Quais os verdadeiros riscos?
O problema não é o colesterol total - mas quantas partículas pequenas e densas estão em circulação. São essas partículas que se infiltram, oxidam e geram inflamação. ApoB e Lp(a) são os mensageiros desse risco, e os números comprovam.
Sinergia perigosa
Pessoas com ApoB elevado + Lp(a) >50 mg/dL têm risco 2.5x maior de infarto precoce (<55 anos).
Para cada 10 mg/dL de aumento no ApoB em pacientes com Lp(a) alto, o risco de AVC isquêmico sobe 15%
O que fazer com tudo isso?
Durante uma conversa com Andrew Huberman, Peter Attia fez uma analogia provocadora:
“Sugerir que alguém só pare de fumar quando o risco de câncer de pulmão nos próximos 10 anos ficar alto seria um absurdo, certo?”
E conclui: “Mas é exatamente isso que ainda fazemos com o colesterol.”
Em vez de agir cedo, esperamos os números piorarem para só então considerar mudanças. Só que, nesse ponto, a formação de placas já pode estar avançada.
O ApoB e o Lp(a) são como alertas. Quanto mais altos, mais partículas perigosas circulando. E o primeiro sintoma pode ser o infarto.
Por isso, prevenir de verdade é agir antes. E isso começa com três passos:
Converse com seu médico sobre incluir o ApoB nos exames de rotina. Ele mostra o número real de partículas aterogênicas. E lembre-se: o exame de Lp(a) deve ser feito uma vez na vida, por ser altamente genético.
Ajuste sua dieta: cortar apenas gorduras pode não resolver. O excesso de carboidratos refinados (pães, bolos, açúcar) está diretamente ligado à formação do LDL tipo B e ao aumento dos triglicerídeos.

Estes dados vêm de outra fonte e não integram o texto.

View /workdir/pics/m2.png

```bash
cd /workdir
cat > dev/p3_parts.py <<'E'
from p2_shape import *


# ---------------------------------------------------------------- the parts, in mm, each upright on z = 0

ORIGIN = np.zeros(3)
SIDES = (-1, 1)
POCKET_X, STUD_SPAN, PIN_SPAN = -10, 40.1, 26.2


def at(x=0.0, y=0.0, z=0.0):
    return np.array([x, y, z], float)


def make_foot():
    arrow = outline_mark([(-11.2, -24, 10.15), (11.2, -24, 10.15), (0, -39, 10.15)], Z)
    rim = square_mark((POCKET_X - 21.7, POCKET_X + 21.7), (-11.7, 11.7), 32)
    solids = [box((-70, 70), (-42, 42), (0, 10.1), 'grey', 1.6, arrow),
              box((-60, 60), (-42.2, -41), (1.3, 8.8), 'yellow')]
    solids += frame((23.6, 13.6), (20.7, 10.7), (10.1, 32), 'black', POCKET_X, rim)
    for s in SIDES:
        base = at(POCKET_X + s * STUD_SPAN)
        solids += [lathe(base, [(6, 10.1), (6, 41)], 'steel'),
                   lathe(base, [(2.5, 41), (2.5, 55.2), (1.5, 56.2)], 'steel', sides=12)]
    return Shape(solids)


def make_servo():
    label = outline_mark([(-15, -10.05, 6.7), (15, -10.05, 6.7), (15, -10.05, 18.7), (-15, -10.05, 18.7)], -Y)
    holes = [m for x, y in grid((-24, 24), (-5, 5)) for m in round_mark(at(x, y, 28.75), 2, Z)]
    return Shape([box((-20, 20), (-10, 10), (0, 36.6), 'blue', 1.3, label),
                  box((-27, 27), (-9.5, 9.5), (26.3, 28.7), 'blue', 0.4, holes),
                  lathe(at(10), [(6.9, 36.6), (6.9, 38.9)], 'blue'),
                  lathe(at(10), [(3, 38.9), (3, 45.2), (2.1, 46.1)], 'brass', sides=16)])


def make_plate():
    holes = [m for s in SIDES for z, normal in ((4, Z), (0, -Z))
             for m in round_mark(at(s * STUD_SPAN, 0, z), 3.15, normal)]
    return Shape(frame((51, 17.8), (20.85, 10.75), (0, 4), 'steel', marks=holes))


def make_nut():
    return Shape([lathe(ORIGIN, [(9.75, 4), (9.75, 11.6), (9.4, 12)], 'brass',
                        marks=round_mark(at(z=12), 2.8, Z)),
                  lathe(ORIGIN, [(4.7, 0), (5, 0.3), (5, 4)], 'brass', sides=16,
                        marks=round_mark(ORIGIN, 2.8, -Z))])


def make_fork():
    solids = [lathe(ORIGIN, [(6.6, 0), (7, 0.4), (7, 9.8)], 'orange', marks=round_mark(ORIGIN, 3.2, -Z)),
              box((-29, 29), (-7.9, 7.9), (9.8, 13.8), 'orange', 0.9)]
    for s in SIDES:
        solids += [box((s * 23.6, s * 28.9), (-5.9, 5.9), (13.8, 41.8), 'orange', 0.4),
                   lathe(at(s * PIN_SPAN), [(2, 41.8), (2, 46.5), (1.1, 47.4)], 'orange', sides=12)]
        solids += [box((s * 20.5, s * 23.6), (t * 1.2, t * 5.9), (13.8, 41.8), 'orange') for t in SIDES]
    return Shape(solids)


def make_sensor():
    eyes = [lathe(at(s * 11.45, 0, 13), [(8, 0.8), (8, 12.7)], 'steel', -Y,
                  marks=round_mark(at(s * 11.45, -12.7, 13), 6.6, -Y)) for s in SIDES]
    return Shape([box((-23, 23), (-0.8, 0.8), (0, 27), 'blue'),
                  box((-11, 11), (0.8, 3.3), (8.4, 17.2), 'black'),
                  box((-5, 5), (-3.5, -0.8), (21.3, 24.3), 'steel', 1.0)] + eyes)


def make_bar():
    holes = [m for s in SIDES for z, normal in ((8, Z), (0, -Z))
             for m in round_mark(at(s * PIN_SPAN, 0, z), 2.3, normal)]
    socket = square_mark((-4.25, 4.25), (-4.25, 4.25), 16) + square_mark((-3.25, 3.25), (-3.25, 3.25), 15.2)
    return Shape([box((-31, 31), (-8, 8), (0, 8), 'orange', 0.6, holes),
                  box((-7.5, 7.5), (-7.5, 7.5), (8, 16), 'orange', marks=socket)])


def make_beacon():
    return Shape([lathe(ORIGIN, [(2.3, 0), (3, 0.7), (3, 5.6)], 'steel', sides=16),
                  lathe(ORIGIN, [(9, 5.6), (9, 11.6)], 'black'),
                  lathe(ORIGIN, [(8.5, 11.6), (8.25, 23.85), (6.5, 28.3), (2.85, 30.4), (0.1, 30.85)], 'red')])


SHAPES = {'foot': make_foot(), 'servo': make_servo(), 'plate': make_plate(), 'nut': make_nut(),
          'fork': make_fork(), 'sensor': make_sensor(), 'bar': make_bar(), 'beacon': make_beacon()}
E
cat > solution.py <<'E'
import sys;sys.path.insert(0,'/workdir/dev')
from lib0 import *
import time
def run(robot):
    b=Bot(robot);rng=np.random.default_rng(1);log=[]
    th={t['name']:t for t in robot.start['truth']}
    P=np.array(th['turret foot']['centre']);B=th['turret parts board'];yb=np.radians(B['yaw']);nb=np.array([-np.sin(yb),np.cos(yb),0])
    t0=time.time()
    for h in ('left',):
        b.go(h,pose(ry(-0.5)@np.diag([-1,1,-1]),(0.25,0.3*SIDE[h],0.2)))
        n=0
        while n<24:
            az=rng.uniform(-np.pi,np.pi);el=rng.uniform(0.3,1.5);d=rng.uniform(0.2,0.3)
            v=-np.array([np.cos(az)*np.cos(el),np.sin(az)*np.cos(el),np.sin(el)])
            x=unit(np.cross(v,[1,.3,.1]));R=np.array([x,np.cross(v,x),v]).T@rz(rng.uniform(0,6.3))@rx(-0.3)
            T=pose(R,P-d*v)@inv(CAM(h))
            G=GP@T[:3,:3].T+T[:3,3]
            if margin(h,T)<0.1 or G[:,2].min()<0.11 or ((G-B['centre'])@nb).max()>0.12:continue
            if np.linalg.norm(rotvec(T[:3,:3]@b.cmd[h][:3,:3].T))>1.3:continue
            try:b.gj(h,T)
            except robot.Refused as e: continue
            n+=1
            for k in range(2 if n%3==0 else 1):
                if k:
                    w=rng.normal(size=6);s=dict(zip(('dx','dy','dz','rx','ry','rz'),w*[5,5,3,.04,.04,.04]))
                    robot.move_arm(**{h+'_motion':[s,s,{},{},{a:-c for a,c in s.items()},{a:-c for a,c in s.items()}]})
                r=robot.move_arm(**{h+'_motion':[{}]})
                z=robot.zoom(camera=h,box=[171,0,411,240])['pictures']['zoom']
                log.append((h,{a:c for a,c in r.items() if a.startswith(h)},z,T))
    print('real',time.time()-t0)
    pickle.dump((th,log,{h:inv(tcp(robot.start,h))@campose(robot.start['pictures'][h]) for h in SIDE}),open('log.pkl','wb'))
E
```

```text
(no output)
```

Medicação: em alguns casos o seu médico vai indicar o uso de estatinas ou outros remédios. Estatinas reduzem o LDL total, especialmente o tipo A. Já o LDL tipo B exige mudanças alimentares e foco na resistência insulínica (que foi assunto de outra news)
Entender o colesterol com mais profundidade é dar um passo concreto para viver mais e melhor, fazendo escolhas que realmente fazem diferença.